En second lieu, si le « seuil » de 2 °C était une construction plus politique que scientifique, son étayage scientifique à Copenhague se voulait correspondre aux risques de « tipping point » (« points de bascule ») qui pourraient survenir autour de ce seuil : de multiples phénomènes de rétroactions provoqueraient alors un emballement du « système terre », qui deviendrait alors incontrôlable.

Viser un déplacement du curseur de 2 °C à 1,5 °C consiste donc à acter le fait que l’objectif collectif n’est pas seulement d’éviter un climat ingouvernable, mais d’éviter les impacts sur les écosystèmes et populations les plus vulnérables. À l’inverse, conserver 2 °C comme référence principale reviendrait à conserver un objectif collectif qui sacrifie explicitement une partie des territoires de la planète et de leurs habitants. Certes, c’est, de fait, ce qui se produit implicitement au travers des rapports de forces étatiques parcourant les négociations. Néanmoins cela est difficilement justifiable d’un point de vue éthique dans un texte sous l’égide de la Convention climat, de surcroît censé faire date.

Le « réalisme scientifique » avancé pour justifier le maintien d’une référence à 2 °C est lui-même discutable. Dans le cas où les négociateurs souhaiteraient suivre une ligne de la plus grande robustesse scientifique possible, ils devraient en fait s’abstenir de mentionner un quelconque chiffre. C’est précisément la position de l’Arabie Saoudite, moins du fait d’un souci de précision scientifique que d’un travail de démobilisation politique.

Susciter des mesures plus ambitieuses

Enfin, au-delà de sa valeur symbolique, le renforcement de la référence à 1,5 °C à Paris peut avoir des effets induits à plus long terme. D’un côté, l’instance des pays « les plus vulnérables » est parfois perçu comme risquant d’obscurcir les débats politique : en adoptant un objectif impossible à atteindre, voire déjà dépassé, du fait de la physique du climat, le sommet de Paris risquerait d’accroître la perception d’une « politique du faire semblant ». De l’autre, on peut considérer qu’insister sur 1,5 °C est, au contraire, un moyen de souligner un peu plus les inerties et blocages politiques : la trajectoire de + 2,7 °C dans laquelle les contributions nationales nous engage en devient d’autant plus inacceptable qu’elle n’est plus éloignée de 0,7 °C de l’objectif, mais de 1,2 °C.

En ce sens, mentionner plus explicitement qu’auparavant un objectif de 1,5 °C permet donc de renforcer les exigences de mesures ambitieuses, et de mettre encore plus crûment en lumière les responsabilités. Celles-ci ne doivent plus être jugées à l’aune des risques de tipping points, mais bien à l’aune des impacts sur les écosystèmes et populations les plus vulnérables.

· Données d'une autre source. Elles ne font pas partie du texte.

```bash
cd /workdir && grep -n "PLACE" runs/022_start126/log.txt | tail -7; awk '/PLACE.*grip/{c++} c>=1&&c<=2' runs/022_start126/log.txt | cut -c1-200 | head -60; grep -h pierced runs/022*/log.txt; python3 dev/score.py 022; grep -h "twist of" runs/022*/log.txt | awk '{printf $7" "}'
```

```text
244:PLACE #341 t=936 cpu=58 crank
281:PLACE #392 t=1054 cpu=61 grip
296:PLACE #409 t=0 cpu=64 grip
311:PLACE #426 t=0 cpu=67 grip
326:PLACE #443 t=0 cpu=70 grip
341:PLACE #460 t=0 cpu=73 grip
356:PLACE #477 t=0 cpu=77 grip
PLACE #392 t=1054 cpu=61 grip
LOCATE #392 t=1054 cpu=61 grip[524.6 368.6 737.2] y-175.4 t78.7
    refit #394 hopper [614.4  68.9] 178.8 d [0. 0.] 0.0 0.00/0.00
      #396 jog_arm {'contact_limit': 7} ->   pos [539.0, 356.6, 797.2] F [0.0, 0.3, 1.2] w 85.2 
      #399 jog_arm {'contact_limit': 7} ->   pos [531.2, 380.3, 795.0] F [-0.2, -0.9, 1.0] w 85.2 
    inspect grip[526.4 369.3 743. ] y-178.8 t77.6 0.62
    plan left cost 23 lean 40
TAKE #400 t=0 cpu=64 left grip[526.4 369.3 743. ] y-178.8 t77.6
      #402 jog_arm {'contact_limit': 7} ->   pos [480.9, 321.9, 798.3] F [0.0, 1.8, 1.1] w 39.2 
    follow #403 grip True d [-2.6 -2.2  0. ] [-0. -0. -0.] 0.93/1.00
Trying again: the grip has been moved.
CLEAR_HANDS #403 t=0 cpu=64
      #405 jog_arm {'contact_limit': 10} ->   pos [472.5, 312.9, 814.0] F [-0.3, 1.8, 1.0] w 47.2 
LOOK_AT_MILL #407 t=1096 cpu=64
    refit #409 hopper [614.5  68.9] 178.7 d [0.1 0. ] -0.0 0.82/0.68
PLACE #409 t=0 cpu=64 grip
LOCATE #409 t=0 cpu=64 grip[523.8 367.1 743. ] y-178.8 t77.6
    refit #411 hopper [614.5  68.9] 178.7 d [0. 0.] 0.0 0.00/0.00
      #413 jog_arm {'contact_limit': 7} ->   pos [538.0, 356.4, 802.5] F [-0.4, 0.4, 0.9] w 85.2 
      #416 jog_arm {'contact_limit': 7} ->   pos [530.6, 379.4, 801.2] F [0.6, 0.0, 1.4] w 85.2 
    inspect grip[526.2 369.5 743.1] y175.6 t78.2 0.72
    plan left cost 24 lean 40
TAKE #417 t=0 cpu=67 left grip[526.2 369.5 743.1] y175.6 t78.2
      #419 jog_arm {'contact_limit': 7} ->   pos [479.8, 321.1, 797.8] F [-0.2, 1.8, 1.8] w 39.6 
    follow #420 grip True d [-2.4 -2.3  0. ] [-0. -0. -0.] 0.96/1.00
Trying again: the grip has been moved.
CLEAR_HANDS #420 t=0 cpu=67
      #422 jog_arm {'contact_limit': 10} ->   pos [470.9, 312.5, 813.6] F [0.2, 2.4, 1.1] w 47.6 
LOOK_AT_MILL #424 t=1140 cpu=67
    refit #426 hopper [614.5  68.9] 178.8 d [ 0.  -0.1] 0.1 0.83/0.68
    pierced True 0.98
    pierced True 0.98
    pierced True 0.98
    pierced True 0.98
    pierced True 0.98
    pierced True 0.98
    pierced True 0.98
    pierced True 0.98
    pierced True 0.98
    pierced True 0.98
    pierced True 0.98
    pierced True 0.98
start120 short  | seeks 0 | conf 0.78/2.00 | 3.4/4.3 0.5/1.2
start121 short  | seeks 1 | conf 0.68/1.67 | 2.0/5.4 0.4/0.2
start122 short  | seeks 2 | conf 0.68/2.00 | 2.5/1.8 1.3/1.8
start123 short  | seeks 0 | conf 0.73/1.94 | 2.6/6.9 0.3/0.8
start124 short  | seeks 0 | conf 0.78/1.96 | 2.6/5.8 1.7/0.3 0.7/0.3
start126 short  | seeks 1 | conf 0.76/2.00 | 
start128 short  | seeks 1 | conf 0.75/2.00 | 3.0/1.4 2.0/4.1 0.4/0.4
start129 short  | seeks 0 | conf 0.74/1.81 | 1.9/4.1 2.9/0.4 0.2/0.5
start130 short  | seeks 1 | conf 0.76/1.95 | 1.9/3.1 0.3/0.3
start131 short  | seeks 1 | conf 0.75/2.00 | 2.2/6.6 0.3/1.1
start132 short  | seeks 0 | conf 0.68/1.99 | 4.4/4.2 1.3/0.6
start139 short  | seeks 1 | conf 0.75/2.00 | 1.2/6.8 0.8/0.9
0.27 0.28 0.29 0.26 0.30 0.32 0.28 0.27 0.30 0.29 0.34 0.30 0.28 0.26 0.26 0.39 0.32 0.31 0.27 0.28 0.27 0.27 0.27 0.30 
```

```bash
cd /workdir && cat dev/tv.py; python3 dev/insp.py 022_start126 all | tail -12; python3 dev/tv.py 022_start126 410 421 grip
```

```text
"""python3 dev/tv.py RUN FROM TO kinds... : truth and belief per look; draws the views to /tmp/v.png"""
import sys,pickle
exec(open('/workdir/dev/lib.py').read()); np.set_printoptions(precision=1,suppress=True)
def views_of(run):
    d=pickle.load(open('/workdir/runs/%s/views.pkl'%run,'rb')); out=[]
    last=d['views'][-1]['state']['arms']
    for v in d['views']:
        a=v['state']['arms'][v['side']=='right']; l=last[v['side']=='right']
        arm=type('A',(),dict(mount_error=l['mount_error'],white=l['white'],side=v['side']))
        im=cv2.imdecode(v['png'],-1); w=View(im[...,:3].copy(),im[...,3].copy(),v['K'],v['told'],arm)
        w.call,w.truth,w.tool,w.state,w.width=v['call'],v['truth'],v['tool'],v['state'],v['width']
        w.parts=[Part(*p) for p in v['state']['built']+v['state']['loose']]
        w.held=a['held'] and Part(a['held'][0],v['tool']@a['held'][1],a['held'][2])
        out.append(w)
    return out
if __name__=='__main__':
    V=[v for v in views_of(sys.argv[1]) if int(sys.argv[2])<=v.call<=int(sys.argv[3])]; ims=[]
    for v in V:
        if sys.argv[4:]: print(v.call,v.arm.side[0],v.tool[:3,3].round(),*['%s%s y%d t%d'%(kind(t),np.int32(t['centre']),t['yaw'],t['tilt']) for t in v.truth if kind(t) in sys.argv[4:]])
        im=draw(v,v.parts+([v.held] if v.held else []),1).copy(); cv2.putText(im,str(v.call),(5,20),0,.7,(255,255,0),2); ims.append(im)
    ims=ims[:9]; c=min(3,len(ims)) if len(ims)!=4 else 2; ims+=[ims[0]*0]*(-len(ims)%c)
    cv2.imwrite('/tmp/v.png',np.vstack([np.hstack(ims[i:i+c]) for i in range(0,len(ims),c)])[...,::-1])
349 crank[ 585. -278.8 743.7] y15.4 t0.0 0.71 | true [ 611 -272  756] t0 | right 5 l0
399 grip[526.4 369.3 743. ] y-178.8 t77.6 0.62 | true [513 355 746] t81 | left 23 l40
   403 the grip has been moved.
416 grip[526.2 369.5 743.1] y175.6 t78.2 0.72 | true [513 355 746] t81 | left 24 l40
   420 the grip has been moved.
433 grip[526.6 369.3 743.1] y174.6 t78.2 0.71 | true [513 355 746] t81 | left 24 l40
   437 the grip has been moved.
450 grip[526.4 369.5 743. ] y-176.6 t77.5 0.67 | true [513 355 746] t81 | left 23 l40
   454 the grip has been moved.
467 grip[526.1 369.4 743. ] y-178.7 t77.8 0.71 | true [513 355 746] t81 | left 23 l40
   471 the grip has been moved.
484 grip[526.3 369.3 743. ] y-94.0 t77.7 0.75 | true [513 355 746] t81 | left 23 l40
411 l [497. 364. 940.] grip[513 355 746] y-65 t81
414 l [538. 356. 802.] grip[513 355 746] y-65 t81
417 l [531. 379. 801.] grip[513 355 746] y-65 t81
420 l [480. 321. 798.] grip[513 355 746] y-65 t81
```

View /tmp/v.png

Deux limites importantes en restent néanmoins à souligner, en premier lieu sa « valeur d’échange » dans les négociations : dans quelle mesure les pays portant l’étendard de 1,5 °C ont-ils laissé de côté d’autres points tout aussi cruciaux (concernant notamment les financements ou les pertes et dommages) pour voir figurer ce chiffre dans l’accord ? La seconde limite est tout aussi cruciale : au-delà du symbole et de l’utilité politique, viser concrètement une quelconque mise en œuvre d’un objectif à 1,5 °C impliquerait nécessairement d’ouvrir la voie à des « solutions » de captation et capture du carbone.

Éviter des technologies potentiellement dangereuses ou sauver les petits États insulaires ? Ce dilemme, exprimé ici crûment, reste pour l’instant confiné aux cercles d’experts, ou commodément obéré dans les cercles militants. Il ne pourra qu’aller croissant au fur et à mesure des impacts constatés au fil des années.